Nelson Pizarro

Personal information
- Full name: Nelson Pizarro
- Date of birth: July 8, 1985 (age 40)
- Place of birth: Pembroke Pines, Florida, United States
- Height: 5 ft 9 in (1.75 m)
- Position: Midfielder

College career
- Years: Team / Apps / (Gls)
- 2004–2007: Lincoln Memorial Railsplitters

Senior career*
- Years: Team / Apps / (Gls)
- 2007: Ventura County Fusion / 13 / (2)
- 2008–2011: Kansas City Wizards / 16 / (0)
- 2011: Miami FC / 8 / (0)
- 2011: San Diego Flash
- 2013: Los Angeles Blues / 26 / (5)
- 2016: North County Battalion / 9 / (6)
- 2017: Southern California Seahorses / 5 / (5)

= Nelson Pizarro =

American soccer player (born 1985)

Nelson Pizarro (born July 8, 1985) is an American soccer player who is currently a coach for San Diego Surf SC.

==Career==

===College and amateur===

Pizarro played college soccer for Lincoln Memorial University. Growing up Nelson never played 11 aside soccer instead learning the game at his family's indoor and 5 aside facility in Miami Florida. He played with adults at a very young age and became a technically gifted player.

He regularly scored goals in big matches and could be utilized by the coaching staff in many positions including central defence and as a wide midfielder or full back. However, his most effective position is an attacking midfielder due to his technical ability, scoring from outside the box and effective runs into the box.

As a sophomore at Lincoln he won several awards including a Gulf South Conference Championship. In his upperclassman career he won awards including All-American honors as he captained the team to the South Atlantic Conference championship, two regional championships, a final four berth in 2006 and in his last game at the university the National Championship final against Franklin Pierce University in 2007.

During his college years, Pizarro also played in the USL Premier Development League for Ventura County Fusion,

Pizarro made history as the first soccer player at Lincoln Memorial University to be inducted into the LMU Athletics Hall of Fame in 2014 for the Class of 2007. A decorated All-American during his collegiate career, Pizarro was a leader in the program’s rise to national prominence — helping the team capture multiple conference championships, reach the NCAA Division II Final Four twice, and compete in the national championship final.

===Professional===
Pizarro was signed to a developmental contract by Kansas City Wizards on April 30, 2008, after impressing head coach Curt Onalfo and GM Peter Vermes during a two-day open tryout . He made his full professional debut for the Wizards on 8 July 2008, in a US Open Cup quarterfinal game against the Seattle Sounders.

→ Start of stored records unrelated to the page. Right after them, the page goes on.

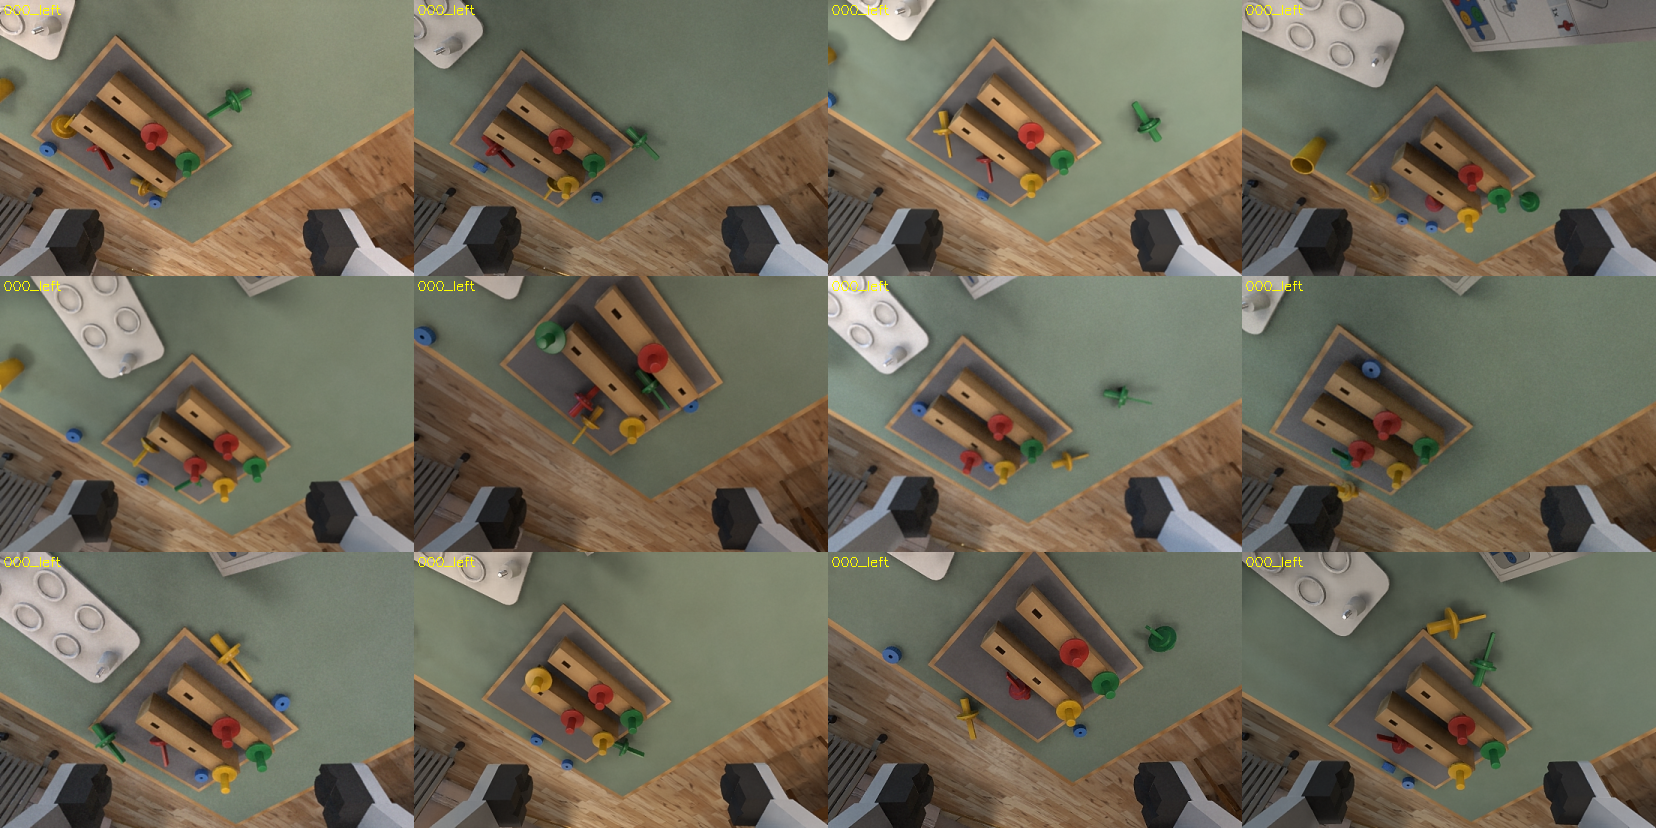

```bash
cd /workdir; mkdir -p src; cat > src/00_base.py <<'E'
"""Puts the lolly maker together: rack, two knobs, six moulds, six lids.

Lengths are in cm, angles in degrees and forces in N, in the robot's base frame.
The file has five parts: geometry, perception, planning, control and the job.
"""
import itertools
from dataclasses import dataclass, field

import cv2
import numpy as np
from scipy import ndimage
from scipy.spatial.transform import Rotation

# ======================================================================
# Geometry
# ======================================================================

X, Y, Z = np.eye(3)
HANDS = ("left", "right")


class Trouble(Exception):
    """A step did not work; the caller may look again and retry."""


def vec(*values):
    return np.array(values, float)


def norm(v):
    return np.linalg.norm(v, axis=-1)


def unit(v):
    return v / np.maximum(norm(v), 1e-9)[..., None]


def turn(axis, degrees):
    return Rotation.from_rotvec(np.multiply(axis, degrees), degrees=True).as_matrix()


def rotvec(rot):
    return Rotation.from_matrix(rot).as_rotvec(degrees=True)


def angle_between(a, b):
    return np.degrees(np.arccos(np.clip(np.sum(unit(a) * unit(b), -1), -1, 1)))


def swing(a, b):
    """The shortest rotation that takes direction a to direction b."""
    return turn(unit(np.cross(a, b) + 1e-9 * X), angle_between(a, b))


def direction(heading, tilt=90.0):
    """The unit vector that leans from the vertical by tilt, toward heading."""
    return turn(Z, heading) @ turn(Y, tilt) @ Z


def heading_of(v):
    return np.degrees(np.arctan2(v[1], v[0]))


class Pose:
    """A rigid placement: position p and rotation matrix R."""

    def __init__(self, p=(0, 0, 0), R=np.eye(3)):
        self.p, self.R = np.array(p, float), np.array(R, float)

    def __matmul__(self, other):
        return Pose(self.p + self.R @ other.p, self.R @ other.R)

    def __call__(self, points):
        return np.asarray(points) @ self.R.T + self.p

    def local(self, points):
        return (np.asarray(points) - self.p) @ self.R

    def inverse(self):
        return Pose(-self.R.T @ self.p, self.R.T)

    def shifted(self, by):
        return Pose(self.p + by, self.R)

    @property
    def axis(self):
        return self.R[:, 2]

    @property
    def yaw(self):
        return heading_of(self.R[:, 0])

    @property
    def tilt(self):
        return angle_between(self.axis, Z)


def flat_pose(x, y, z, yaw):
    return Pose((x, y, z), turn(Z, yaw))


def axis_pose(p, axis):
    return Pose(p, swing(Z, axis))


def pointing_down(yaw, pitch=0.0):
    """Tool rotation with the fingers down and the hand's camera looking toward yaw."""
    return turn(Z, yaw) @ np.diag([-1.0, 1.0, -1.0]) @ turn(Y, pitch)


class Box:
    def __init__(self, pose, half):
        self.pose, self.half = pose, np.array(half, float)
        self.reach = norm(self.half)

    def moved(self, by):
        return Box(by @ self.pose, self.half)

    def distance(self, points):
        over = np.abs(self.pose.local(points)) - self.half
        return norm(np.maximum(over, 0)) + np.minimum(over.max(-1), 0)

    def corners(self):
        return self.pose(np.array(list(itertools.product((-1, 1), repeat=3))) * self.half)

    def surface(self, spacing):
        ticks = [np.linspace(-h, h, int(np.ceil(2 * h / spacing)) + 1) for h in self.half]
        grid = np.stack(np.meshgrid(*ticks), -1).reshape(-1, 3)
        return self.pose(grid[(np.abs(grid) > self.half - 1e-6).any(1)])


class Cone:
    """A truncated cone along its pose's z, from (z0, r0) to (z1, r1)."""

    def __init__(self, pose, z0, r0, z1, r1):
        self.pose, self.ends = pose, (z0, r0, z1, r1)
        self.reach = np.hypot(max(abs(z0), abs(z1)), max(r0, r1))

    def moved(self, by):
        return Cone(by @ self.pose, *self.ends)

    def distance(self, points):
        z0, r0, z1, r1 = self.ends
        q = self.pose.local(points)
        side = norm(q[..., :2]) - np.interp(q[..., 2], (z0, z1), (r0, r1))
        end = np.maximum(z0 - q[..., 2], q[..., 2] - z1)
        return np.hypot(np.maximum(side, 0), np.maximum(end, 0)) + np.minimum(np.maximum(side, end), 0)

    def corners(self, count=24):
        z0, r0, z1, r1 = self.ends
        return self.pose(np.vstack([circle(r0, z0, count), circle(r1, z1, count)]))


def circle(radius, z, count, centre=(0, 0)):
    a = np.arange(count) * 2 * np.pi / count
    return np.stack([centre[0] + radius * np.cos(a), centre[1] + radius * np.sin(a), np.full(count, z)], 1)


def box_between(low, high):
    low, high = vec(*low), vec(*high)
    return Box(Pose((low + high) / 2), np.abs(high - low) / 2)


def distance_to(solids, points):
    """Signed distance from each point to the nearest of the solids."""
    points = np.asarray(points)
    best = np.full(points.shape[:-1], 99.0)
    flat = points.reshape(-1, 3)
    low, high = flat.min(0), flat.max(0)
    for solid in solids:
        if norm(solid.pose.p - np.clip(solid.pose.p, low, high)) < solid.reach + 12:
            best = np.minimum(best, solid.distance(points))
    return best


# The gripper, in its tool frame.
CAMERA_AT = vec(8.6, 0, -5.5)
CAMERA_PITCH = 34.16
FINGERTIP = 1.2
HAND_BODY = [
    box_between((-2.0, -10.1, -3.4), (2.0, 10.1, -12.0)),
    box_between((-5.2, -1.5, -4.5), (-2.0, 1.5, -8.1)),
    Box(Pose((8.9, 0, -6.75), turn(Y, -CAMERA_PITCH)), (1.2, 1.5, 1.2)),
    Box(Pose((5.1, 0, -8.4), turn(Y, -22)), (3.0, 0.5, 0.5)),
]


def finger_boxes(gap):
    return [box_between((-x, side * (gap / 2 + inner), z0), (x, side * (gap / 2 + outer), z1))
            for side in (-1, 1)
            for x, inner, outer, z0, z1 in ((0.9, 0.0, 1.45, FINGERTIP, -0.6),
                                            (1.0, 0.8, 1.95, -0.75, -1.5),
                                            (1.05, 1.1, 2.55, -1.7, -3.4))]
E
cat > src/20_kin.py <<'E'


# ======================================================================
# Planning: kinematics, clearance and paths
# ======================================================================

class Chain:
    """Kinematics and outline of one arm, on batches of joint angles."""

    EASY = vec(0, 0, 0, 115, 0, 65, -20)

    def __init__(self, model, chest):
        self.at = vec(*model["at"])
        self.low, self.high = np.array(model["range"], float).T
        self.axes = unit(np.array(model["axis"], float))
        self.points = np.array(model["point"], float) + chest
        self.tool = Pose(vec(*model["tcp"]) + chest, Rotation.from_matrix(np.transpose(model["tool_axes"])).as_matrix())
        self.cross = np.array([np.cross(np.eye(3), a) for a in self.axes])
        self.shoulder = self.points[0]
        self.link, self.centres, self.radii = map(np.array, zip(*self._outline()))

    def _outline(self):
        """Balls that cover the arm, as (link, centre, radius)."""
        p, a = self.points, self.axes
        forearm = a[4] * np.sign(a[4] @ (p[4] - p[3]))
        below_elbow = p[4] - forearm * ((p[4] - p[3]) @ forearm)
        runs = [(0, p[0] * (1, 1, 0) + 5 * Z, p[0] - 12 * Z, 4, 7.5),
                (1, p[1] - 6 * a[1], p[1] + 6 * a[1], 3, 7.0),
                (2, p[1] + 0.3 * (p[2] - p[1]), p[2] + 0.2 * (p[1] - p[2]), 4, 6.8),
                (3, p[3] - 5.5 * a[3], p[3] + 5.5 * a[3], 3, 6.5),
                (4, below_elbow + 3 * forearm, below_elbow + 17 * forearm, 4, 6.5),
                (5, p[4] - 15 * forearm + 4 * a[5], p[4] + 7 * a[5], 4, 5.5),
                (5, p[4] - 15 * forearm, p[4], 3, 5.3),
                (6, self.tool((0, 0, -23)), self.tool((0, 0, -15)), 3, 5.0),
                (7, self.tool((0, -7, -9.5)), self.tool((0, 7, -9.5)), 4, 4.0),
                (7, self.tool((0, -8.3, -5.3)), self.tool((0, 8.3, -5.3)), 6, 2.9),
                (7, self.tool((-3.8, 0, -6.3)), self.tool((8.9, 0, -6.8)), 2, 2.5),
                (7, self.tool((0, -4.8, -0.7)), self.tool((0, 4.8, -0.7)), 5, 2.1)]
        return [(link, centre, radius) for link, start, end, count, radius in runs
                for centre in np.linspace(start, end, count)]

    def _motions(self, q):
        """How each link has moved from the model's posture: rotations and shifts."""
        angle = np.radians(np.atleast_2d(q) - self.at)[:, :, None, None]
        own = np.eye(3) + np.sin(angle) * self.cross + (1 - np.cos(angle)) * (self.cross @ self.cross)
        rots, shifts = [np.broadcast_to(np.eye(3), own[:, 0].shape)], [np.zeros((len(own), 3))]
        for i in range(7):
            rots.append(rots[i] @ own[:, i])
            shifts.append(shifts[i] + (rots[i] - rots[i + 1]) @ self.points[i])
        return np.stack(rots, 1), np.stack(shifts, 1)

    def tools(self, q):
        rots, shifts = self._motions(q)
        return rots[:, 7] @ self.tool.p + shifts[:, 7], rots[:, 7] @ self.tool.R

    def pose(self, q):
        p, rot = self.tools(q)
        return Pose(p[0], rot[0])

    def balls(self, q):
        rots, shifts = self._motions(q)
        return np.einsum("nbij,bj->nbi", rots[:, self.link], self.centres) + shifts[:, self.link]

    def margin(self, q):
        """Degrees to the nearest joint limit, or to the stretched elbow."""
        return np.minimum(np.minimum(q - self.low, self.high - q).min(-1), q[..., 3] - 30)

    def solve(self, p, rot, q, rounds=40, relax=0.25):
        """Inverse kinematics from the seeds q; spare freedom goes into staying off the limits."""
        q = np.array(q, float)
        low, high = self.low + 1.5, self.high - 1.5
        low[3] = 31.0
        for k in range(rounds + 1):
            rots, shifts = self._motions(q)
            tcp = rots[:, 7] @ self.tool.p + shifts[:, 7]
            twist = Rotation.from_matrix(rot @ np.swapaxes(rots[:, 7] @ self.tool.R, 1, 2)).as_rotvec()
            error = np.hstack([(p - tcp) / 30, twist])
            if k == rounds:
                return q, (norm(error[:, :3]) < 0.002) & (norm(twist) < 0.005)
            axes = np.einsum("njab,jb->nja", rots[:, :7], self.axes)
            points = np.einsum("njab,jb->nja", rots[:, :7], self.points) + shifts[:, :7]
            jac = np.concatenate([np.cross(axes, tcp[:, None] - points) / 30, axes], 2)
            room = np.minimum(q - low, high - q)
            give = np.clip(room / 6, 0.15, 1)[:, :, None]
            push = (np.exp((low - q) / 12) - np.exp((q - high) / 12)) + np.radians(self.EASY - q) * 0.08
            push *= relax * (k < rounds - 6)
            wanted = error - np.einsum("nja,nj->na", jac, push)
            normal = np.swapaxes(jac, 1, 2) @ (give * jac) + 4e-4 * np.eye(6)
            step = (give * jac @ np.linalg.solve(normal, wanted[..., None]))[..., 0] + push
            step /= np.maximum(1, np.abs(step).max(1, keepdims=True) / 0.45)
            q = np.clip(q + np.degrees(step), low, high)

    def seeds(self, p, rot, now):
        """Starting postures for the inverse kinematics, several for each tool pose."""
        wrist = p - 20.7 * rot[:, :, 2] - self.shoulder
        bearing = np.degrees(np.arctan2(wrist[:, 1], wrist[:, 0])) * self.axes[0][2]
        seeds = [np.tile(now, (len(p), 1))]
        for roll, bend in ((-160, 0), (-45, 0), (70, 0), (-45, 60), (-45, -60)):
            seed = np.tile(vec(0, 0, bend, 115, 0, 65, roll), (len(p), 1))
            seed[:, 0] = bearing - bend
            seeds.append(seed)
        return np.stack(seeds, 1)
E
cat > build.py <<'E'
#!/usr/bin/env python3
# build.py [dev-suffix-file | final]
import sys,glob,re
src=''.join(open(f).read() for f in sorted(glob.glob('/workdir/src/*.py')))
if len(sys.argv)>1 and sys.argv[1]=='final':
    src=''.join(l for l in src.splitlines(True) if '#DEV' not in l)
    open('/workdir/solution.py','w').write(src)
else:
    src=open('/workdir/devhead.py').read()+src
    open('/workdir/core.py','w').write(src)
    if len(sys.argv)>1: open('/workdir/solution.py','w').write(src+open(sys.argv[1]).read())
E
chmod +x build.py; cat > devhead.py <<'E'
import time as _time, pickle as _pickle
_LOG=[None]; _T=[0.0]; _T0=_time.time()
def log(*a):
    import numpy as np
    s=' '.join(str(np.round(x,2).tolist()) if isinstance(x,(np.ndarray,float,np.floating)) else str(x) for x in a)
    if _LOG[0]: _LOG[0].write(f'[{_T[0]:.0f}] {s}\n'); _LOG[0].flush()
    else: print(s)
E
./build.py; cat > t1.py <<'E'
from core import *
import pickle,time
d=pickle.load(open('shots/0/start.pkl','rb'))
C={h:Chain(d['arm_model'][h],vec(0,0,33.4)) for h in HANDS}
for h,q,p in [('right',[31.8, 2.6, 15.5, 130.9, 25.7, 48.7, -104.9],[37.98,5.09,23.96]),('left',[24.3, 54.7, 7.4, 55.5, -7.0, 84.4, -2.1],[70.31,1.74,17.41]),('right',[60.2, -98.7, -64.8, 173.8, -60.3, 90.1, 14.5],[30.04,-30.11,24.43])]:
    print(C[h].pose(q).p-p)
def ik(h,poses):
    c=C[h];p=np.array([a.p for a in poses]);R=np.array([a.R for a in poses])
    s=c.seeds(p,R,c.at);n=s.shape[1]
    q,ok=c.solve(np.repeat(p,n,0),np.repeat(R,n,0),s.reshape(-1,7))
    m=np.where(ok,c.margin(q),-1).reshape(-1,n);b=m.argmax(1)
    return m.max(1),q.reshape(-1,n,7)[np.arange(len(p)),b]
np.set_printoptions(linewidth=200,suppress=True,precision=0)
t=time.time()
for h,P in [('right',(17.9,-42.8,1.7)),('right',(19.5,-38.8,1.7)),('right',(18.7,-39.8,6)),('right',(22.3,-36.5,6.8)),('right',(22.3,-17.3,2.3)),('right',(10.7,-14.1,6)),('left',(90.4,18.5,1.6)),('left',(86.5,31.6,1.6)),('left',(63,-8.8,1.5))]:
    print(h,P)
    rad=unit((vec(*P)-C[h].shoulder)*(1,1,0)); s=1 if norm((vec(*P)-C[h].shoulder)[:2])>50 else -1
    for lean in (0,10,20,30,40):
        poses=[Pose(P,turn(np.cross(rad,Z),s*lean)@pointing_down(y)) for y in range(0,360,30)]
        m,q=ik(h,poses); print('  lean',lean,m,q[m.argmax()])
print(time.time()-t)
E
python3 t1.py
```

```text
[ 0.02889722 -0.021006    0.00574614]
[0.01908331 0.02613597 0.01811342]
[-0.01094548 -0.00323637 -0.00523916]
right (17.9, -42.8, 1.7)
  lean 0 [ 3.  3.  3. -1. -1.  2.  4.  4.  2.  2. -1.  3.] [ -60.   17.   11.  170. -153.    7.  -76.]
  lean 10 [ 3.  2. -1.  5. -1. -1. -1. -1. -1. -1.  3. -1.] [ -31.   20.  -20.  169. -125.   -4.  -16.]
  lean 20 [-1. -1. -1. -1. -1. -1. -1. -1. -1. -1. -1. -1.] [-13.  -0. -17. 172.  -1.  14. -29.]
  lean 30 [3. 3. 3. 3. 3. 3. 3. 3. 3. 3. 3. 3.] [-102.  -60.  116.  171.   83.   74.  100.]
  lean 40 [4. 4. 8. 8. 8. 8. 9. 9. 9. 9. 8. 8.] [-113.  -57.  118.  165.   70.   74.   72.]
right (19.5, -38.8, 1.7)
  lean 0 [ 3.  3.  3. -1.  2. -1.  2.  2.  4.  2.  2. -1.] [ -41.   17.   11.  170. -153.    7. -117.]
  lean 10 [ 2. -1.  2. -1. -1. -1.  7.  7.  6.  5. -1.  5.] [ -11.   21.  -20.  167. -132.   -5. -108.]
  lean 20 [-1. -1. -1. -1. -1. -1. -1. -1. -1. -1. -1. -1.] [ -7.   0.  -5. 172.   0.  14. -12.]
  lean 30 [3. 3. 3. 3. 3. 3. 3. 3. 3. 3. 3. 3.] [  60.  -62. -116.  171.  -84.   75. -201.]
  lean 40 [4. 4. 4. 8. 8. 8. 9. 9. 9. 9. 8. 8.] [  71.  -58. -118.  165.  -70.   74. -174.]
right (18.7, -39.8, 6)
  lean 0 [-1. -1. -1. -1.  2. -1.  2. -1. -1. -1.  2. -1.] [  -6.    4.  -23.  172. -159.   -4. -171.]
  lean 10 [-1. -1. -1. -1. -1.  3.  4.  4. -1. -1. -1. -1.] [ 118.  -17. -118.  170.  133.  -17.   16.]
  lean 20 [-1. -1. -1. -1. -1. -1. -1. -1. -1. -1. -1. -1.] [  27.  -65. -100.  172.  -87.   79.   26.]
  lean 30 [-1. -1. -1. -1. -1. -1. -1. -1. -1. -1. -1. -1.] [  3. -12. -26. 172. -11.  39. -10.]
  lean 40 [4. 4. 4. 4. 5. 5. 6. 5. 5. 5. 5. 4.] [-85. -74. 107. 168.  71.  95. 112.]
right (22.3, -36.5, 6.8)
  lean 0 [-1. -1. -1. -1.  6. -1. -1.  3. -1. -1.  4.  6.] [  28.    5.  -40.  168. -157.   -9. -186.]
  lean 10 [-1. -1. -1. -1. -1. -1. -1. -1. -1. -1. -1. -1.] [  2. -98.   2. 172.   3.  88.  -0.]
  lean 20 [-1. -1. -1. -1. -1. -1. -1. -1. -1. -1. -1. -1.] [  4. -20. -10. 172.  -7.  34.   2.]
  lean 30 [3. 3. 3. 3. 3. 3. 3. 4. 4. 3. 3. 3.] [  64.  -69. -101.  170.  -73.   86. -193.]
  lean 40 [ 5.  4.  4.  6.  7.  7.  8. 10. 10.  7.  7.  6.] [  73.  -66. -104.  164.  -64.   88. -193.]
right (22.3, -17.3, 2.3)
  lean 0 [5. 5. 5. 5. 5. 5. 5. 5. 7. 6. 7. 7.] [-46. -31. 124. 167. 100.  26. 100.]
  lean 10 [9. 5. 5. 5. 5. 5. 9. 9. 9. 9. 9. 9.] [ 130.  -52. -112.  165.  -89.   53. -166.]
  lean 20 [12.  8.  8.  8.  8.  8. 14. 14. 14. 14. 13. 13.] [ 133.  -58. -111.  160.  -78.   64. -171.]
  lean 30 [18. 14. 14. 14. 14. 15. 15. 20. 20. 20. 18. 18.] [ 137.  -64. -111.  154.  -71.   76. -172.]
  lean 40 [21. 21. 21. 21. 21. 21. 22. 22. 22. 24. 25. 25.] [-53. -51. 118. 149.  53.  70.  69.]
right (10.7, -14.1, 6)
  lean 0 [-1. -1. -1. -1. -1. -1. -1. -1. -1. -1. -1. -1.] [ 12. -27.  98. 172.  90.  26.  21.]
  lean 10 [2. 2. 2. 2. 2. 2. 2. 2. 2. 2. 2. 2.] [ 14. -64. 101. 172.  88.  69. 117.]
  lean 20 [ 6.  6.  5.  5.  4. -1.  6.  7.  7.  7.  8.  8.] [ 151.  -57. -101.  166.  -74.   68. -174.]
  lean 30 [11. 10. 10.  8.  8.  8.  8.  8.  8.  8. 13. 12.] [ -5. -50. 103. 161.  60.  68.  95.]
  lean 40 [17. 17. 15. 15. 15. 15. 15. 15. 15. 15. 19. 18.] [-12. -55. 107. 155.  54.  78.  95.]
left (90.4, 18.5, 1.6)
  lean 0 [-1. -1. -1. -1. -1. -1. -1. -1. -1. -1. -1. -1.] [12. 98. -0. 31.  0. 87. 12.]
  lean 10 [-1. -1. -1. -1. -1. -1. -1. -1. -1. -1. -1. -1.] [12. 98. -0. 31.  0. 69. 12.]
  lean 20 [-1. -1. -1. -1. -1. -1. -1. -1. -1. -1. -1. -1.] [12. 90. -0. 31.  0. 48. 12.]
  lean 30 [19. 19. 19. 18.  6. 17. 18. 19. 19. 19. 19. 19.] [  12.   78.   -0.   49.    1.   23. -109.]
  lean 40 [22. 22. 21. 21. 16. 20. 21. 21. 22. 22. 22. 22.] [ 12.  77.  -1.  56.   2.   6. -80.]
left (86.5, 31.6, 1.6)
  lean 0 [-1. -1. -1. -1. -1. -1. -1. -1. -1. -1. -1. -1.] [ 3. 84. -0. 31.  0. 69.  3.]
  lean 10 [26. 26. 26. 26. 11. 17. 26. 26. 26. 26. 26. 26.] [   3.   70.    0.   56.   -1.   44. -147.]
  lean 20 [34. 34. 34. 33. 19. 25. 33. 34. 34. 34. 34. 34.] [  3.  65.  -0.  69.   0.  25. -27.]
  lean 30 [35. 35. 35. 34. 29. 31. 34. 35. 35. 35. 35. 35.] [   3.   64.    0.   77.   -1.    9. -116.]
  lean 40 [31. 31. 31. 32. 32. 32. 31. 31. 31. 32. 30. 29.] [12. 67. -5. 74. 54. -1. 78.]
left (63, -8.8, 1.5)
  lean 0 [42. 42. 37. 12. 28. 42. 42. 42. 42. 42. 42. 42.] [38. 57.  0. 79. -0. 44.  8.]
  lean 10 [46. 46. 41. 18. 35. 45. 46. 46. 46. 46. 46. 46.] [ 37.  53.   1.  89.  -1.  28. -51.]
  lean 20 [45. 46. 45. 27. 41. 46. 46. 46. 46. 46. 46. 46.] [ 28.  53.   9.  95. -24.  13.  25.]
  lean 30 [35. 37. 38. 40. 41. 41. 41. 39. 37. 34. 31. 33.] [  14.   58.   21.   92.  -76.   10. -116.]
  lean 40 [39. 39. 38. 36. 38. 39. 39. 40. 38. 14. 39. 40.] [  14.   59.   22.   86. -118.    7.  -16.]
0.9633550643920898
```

After his collegiate career, Pizarro played professionally for clubs in Serbia and Montenegro, the San Diego Flash, and the LA Blues of the USL First Division, joining the latter at the invitation of then–General Manager Warren Barton.

===Post-Retirement===
After hanging up his professional cleats, Pizarro followed his lifelong passion for entrepreneurship.

He now coaches at San Diego Surf, an American youth soccer club.

Off the field, Nelson and his in-laws built the Castelli & Pizarro Family Winery (est. 2009), featuring a cozy tasting room in San Diego and a scenic vineyard in Ramona.

In 2022, Nelson founded Banking For Legacy — a financial education company where he teaches families and business owners how to self-finance, grow wealth, and take control of their money through the Infinite Banking Concept.